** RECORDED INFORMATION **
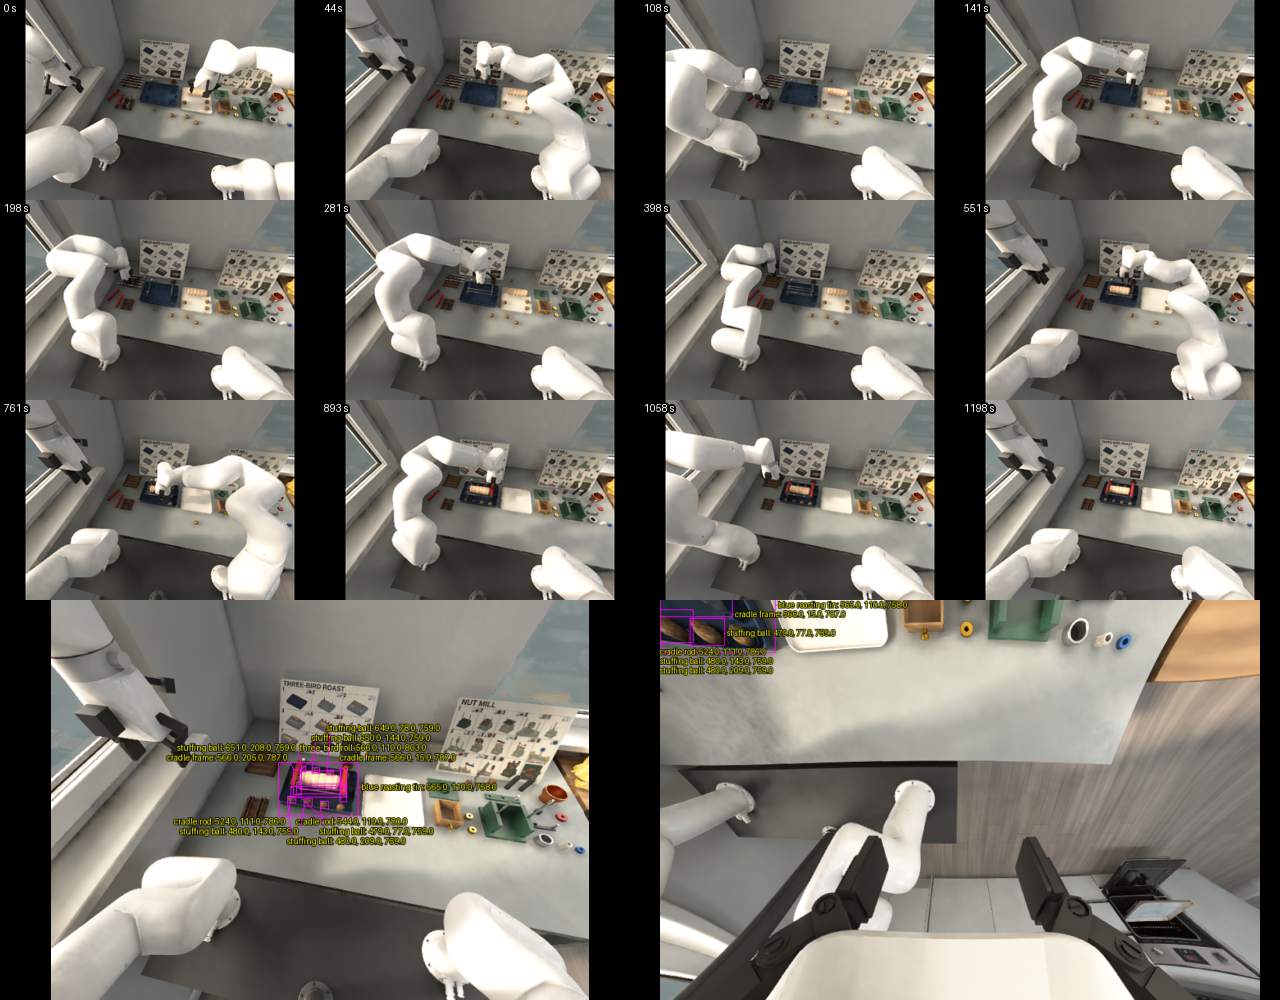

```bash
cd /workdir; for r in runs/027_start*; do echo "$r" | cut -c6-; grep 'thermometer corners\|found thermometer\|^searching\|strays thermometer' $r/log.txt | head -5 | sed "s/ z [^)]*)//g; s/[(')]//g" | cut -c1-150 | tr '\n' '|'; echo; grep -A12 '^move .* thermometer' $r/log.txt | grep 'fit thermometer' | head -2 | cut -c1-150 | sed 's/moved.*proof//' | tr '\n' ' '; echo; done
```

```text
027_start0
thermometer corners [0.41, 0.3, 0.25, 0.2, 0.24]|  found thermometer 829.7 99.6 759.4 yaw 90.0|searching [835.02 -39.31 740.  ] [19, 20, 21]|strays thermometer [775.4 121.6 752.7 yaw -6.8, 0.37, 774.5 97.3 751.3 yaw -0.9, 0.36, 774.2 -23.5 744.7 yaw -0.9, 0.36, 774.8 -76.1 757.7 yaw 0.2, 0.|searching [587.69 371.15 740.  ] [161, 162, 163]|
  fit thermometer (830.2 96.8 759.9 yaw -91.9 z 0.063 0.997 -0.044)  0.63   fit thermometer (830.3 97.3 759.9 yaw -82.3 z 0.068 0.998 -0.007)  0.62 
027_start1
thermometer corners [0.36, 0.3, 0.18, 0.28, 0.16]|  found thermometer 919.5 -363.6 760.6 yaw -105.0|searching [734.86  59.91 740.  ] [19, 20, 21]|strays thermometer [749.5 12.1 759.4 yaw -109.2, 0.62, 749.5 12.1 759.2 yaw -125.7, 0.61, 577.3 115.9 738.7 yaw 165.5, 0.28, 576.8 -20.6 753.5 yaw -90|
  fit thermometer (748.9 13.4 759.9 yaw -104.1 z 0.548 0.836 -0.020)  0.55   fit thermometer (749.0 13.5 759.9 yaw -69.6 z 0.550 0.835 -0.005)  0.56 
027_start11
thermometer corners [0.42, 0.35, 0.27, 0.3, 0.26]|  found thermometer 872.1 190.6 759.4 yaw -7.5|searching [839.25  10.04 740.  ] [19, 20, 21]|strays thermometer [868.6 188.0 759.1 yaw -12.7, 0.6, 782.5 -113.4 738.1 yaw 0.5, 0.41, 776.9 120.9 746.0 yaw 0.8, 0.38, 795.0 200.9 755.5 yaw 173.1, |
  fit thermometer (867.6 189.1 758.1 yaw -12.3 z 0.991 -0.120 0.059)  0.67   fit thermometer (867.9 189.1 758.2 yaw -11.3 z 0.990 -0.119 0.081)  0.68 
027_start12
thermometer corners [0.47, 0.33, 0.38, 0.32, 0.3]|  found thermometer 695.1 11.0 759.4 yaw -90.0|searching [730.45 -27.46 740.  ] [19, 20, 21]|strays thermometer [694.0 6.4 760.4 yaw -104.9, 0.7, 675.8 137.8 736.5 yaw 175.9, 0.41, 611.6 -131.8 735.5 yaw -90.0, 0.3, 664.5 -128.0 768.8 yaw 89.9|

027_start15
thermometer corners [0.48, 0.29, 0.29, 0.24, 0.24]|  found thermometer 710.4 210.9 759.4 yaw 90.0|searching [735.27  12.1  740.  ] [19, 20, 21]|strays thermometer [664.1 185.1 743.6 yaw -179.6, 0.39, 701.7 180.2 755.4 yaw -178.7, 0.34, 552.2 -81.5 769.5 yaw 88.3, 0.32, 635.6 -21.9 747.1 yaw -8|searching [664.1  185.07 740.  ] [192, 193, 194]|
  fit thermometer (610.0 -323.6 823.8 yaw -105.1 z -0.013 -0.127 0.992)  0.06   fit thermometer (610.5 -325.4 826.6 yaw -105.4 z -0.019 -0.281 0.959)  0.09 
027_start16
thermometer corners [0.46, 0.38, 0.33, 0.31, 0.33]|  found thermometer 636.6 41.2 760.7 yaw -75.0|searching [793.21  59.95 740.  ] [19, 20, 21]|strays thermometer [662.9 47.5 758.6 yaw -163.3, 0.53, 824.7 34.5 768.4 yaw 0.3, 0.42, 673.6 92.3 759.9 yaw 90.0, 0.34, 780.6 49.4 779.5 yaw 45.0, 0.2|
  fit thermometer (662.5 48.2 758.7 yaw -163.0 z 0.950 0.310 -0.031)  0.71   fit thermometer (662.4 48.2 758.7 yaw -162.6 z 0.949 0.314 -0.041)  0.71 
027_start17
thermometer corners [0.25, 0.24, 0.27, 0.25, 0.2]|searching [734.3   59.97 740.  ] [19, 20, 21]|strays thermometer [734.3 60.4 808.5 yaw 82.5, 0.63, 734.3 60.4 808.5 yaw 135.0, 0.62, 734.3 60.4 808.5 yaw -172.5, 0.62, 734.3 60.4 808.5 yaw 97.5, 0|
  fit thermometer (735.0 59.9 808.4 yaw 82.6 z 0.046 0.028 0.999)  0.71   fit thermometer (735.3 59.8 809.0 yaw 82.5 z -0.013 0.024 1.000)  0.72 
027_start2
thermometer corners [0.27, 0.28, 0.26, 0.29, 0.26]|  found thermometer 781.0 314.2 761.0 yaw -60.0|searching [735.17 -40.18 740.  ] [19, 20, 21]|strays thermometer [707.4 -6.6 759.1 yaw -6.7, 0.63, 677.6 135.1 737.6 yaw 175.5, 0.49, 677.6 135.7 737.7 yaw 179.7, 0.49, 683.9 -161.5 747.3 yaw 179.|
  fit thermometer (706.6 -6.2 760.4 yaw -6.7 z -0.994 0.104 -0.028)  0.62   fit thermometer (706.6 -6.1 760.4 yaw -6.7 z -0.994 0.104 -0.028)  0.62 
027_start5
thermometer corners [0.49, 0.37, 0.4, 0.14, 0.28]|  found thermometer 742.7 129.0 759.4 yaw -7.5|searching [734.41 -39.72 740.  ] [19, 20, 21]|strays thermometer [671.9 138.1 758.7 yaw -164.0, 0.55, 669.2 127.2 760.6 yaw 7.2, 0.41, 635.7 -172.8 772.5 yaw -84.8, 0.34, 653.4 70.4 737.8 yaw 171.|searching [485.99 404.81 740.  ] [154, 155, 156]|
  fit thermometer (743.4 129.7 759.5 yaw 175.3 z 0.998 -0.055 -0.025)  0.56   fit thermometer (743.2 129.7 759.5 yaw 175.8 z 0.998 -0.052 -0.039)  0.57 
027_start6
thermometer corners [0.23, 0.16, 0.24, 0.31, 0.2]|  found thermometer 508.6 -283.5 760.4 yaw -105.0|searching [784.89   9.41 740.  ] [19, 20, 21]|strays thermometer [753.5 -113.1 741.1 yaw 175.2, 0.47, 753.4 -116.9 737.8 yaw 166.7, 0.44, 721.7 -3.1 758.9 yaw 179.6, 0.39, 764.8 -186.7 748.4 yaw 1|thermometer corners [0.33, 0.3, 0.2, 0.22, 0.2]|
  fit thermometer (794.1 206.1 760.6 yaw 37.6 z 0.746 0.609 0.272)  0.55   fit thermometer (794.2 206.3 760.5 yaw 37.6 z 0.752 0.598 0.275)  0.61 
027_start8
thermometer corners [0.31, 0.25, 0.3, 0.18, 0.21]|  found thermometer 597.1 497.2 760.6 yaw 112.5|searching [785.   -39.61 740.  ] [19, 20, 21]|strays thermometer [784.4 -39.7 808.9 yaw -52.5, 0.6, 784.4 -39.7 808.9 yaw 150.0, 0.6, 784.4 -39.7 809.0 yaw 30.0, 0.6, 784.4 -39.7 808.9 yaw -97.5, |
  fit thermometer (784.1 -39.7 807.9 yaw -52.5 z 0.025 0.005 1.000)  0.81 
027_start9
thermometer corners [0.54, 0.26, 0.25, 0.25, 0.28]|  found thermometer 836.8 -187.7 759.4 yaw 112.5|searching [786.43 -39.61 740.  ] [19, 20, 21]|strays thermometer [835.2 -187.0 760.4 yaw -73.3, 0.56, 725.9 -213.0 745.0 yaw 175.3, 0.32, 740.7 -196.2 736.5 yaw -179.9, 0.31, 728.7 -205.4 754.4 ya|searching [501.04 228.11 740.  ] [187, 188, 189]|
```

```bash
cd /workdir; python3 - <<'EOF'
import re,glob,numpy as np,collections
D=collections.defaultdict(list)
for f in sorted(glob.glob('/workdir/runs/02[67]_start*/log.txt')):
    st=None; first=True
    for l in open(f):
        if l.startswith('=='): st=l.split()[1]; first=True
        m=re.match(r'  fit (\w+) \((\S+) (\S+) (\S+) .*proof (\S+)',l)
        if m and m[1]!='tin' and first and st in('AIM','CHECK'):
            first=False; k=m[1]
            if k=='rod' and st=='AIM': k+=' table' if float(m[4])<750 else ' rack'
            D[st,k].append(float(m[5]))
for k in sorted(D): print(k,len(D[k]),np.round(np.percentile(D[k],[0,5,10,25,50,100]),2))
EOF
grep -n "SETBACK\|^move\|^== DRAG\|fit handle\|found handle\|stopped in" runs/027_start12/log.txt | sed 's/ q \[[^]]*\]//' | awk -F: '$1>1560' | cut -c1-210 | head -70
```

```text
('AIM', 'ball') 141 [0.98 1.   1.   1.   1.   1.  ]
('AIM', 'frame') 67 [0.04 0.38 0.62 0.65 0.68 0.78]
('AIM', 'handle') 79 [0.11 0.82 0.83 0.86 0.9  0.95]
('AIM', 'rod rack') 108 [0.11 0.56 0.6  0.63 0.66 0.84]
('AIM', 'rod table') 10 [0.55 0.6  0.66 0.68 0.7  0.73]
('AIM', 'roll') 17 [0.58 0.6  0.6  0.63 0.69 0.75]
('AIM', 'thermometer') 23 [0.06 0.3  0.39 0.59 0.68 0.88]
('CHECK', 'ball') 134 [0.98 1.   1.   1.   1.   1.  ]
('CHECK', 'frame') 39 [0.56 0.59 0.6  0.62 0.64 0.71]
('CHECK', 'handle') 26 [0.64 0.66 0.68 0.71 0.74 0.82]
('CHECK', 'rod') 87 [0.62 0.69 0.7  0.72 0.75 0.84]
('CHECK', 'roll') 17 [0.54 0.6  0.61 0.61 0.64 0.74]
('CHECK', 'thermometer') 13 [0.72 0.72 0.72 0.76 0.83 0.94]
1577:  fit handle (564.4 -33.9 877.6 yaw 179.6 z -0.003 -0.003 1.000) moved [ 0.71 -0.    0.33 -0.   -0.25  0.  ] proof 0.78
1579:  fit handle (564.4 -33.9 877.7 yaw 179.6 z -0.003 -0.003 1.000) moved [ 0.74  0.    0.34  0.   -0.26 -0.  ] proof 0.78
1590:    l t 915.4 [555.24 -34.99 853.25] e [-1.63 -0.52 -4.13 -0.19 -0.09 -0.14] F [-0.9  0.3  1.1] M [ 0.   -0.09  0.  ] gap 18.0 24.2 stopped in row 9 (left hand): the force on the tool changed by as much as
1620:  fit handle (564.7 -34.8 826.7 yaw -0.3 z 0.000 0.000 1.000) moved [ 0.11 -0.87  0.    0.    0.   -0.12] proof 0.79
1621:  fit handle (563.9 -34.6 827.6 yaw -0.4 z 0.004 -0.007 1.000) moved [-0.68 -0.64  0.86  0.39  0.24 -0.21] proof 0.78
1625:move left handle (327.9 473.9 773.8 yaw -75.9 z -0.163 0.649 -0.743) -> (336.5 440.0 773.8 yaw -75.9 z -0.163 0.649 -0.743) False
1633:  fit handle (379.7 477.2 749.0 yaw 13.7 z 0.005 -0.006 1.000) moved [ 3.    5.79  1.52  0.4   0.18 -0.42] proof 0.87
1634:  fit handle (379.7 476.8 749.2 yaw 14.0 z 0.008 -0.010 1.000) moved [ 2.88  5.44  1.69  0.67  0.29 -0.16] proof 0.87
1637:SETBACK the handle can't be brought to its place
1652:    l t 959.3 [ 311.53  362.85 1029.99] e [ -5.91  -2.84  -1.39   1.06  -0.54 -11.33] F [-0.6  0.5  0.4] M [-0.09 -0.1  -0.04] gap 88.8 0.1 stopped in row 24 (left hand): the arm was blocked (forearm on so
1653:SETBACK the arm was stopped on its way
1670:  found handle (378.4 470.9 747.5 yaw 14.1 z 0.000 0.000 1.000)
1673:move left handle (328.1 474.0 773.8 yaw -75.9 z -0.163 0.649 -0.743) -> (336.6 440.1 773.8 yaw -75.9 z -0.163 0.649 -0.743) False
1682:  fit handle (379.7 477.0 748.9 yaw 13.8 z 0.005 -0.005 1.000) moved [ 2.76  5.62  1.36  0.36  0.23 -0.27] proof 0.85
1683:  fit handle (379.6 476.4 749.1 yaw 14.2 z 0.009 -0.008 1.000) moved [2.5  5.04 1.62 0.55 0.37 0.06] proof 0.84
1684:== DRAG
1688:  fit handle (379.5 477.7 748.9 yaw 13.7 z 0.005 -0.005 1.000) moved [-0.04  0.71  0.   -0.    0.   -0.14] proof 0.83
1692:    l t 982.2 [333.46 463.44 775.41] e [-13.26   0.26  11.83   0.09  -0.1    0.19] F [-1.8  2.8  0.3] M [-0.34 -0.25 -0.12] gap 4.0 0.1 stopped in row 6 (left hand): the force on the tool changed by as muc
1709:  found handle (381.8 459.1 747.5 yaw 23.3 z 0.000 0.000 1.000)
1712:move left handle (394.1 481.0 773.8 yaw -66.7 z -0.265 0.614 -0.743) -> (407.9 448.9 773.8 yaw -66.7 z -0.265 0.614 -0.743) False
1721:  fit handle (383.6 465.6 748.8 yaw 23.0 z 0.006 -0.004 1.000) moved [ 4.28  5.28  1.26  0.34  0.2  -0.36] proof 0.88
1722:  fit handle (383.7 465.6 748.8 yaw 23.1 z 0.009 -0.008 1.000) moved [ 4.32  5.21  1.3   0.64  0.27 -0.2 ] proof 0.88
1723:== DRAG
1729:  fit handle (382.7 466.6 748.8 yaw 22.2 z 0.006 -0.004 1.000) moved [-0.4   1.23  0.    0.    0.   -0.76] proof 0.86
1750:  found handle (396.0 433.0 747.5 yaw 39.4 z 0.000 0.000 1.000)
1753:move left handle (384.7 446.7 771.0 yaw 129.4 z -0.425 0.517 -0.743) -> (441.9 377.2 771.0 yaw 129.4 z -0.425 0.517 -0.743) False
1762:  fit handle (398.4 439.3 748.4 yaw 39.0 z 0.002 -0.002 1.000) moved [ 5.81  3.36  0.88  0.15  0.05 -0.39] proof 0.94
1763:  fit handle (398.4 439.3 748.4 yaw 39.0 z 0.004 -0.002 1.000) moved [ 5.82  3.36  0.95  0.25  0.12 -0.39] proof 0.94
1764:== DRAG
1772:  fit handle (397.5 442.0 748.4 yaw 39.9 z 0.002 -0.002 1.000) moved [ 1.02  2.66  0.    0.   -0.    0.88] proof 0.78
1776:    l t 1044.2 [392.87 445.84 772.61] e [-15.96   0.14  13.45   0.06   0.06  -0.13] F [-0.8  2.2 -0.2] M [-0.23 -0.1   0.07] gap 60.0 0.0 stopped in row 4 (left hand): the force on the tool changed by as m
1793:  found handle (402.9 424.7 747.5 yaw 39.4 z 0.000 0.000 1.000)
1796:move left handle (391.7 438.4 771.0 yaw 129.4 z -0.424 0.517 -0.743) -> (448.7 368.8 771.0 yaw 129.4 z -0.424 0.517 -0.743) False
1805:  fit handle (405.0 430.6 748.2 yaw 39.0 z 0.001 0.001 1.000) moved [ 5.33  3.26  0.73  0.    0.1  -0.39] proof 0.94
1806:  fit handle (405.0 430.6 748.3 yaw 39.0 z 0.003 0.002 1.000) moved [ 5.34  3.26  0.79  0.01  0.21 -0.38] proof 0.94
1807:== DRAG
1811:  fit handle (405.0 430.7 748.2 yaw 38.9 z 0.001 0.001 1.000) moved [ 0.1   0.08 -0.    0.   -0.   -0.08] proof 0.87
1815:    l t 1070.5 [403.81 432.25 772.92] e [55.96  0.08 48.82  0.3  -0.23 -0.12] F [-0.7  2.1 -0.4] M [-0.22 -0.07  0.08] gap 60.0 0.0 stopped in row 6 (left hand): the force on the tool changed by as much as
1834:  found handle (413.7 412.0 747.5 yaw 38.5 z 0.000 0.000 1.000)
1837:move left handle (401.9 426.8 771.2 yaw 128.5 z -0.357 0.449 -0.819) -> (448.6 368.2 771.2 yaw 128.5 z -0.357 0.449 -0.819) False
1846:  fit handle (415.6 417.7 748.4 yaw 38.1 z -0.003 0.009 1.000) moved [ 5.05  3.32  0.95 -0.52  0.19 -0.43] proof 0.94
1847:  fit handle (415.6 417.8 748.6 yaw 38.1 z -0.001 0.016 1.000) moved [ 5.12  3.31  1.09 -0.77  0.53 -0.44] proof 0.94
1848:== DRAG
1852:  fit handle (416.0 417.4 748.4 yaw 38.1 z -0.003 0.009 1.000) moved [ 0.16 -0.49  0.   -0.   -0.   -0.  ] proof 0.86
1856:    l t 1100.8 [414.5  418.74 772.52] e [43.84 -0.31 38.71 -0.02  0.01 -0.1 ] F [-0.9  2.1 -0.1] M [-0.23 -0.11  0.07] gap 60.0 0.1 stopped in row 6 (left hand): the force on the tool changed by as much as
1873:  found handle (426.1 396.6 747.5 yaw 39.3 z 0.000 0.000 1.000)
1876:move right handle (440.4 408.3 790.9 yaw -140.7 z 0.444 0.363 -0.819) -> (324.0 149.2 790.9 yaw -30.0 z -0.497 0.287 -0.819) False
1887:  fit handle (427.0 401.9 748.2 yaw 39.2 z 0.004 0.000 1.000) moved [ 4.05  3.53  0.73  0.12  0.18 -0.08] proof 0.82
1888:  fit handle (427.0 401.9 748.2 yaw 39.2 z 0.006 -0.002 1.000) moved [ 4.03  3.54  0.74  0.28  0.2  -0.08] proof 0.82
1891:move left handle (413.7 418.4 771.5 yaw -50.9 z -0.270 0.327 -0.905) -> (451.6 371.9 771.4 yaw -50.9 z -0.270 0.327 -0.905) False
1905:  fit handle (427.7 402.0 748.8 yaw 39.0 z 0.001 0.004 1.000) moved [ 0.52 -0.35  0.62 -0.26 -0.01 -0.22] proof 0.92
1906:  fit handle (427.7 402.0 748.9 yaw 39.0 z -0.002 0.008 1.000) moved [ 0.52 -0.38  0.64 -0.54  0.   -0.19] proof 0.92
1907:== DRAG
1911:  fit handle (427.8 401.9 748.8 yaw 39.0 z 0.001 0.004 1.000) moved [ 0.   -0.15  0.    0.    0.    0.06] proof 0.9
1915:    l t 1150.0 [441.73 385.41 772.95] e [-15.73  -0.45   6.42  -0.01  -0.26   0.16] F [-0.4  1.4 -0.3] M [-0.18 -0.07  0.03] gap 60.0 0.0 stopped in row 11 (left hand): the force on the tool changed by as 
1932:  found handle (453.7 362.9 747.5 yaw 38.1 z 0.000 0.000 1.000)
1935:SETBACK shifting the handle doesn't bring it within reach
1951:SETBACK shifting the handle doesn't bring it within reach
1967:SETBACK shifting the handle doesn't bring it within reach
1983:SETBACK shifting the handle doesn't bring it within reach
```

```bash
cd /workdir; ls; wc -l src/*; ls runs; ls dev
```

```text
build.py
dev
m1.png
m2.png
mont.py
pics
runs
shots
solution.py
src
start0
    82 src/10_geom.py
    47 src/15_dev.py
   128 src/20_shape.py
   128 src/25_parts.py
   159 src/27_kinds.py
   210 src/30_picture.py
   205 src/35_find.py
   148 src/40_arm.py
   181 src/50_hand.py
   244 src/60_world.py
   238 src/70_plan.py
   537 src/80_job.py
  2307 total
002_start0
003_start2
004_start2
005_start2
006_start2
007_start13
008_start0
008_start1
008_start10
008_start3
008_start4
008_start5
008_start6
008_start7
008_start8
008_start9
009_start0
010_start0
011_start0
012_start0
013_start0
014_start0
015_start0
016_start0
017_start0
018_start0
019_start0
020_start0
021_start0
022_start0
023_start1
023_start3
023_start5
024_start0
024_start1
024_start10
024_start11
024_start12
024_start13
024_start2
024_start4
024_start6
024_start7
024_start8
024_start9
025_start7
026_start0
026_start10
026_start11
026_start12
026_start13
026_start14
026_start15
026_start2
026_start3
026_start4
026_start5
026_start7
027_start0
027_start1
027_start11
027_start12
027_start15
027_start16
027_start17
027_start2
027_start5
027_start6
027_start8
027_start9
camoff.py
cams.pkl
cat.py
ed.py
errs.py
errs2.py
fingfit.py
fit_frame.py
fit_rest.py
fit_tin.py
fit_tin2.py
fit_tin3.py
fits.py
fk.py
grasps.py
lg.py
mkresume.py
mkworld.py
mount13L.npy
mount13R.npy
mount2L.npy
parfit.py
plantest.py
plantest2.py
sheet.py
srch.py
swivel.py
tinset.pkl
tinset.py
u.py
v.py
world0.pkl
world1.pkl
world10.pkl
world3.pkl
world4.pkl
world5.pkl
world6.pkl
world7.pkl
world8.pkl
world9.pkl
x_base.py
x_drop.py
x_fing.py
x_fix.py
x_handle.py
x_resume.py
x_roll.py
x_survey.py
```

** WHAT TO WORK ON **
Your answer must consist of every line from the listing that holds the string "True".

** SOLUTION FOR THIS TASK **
    st=None; first=True
        if l.startswith('=='): st=l.split()[1]; first=True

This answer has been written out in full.